El Gobierno estableció aumentos escalonados hasta abril de 2027, cuando el Salario Mínimo, Vital y Móvil llegará a $437.000. La cifra quedó incluso por debajo de la propuesta que habían presentado los empresarios en el Consejo del Salario y muy lejos del reclamo de las centrales sindicales.
El Gobierno de Javier Milei resolvió fijar por decreto el nuevo Salario Mínimo, Vital y Móvil (SMVM), luego del fracaso de las negociaciones en el Consejo del Salario. El esquema establece una serie de aumentos escalonados desde septiembre de este año hasta abril de 2027, pero el resultado final deja al piso salarial en $437.000, un monto que se mantiene por debajo de la línea de indigencia.
La decisión se conoció este miércoles y volvió a dejar en evidencia la distancia entre las demandas sindicales y el criterio adoptado por el Ejecutivo. El nuevo esquema contempla pequeñas subas mensuales y llevará el salario mínimo desde los actuales $376.600 hasta los $437.000 en abril del año próximo.

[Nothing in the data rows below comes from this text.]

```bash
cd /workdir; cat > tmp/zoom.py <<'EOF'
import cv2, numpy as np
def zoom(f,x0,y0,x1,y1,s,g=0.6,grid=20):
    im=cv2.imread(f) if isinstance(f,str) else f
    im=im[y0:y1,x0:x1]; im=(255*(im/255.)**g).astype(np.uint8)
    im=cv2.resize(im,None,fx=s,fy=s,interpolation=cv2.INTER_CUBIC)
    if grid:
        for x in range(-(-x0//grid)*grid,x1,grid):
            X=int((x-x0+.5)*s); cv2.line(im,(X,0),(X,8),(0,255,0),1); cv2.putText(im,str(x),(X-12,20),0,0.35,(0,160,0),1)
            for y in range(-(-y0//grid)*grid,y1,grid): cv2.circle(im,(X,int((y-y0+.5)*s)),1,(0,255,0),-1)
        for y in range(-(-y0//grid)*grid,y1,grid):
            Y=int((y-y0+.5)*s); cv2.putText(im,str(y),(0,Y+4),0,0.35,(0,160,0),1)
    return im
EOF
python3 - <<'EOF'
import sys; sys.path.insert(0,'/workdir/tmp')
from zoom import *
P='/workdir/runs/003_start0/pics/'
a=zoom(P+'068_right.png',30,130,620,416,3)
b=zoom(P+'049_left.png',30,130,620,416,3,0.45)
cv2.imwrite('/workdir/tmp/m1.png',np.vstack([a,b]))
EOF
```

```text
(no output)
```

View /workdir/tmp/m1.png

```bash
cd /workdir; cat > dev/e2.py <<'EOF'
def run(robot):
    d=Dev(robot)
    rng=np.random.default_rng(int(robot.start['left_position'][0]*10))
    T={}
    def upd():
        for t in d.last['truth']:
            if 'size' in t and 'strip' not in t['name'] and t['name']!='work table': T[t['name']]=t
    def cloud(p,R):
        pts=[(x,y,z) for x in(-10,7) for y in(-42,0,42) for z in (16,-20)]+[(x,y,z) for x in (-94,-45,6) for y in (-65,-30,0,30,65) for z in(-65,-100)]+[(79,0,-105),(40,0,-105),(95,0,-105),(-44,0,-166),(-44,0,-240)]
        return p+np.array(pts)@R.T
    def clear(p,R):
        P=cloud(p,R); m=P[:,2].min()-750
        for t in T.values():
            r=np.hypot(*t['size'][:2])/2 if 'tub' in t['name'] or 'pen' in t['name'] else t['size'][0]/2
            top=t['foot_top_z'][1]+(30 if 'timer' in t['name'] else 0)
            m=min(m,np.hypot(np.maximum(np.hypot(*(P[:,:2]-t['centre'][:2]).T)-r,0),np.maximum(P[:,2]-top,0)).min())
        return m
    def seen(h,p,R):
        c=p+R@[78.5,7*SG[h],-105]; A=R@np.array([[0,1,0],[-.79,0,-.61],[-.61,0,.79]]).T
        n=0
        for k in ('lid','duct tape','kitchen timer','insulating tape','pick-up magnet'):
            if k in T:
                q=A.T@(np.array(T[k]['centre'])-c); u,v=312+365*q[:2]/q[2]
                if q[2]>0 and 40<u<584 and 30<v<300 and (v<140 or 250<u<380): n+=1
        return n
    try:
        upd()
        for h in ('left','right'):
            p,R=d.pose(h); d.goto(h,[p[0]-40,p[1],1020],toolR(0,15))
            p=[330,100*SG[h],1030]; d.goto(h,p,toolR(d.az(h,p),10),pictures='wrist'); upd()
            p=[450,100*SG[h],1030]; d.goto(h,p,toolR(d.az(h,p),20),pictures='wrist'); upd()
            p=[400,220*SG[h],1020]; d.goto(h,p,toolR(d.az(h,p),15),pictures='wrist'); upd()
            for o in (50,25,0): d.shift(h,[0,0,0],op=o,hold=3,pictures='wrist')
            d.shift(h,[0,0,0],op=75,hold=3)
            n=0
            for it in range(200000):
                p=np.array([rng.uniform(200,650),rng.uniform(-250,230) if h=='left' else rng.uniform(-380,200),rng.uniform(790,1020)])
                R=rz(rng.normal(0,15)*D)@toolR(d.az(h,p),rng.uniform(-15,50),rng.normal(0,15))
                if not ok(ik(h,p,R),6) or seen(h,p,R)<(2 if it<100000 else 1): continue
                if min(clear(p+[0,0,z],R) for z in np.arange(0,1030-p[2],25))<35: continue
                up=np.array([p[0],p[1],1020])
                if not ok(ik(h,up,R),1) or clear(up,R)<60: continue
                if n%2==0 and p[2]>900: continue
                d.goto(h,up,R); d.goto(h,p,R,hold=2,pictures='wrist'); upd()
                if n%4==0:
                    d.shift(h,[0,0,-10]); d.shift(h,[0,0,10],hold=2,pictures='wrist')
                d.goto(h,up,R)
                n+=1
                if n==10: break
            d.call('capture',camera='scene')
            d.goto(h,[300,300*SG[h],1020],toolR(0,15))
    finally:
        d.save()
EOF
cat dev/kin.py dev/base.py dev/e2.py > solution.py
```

La particularidad de esta nueva decisión es que el Gobierno terminó estableciendo un incremento incluso inferior al que habían ofrecido las cámaras empresarias durante la fallida negociación. La propuesta patronal contemplaba un aumento inicial del 1,8% en septiembre y luego incrementos del 1,7% mensual hasta abril de 2027, con los que el SMVM hubiera alcanzado aproximadamente $430.700.
Un salario que no alcanza para salir de la indigencia
El monto definido por el Ejecutivo vuelve a dejar al salario mínimo por debajo del valor de la canasta básica alimentaria que determina la línea de indigencia. De acuerdo con los datos difundidos tras la oficialización, los $437.000 previstos para abril de 2027 equivalen a menos de una cuarta parte de una canasta básica alimentaria para una familia tipo.
La situación representa además una fuerte pérdida del poder adquisitivo del salario mínimo durante los últimos años. Según los relevamientos citados en el marco de la discusión del Consejo del Salario, el SMVM perdió más del 40% de su poder de compra respecto de noviembre de 2023.
El salario mínimo no funciona únicamente como referencia para quienes efectivamente cobran ese monto. También tiene impacto sobre distintas prestaciones y beneficios vinculados al mundo laboral y social, por lo que su deterioro repercute más allá del universo de trabajadores alcanzados directamente por el SMVM.
El reclamo sindical quedó muy lejos
Durante las negociaciones, las centrales sindicales habían reclamado una recomposición mucho mayor. La CGT, la CTA y la CTA Autónoma plantearon llevar el salario mínimo a alrededor de $911.000 de manera inmediata y alcanzar los $993.000 en diciembre, con el objetivo de recuperar parte del poder adquisitivo perdido.
Las organizaciones sindicales denunciaron además que el Consejo del Salario se convirtió en una instancia sin capacidad real de negociación y cuestionaron que, ante la falta de acuerdo, el Ejecutivo termine definiendo unilateralmente el nuevo piso salarial.
El escenario se repite luego de que las centrales obreras abandonaran la reunión del Consejo del Salario de agosto en rechazo a la propuesta empresaria. En aquella instancia, los representantes sindicales reclamaron una recomposición sustancialmente mayor, mientras que las cámaras patronales plantearon aumentos que apenas permitían superar los $400.000 hacia 2027.
Con la decisión oficial, el Gobierno vuelve a establecer el salario mínimo sin consenso entre trabajadores y empleadores. Y lo hace con un piso salarial que, aun después de los aumentos previstos, no alcanzará para cubrir las necesidades alimentarias básicas de una familia.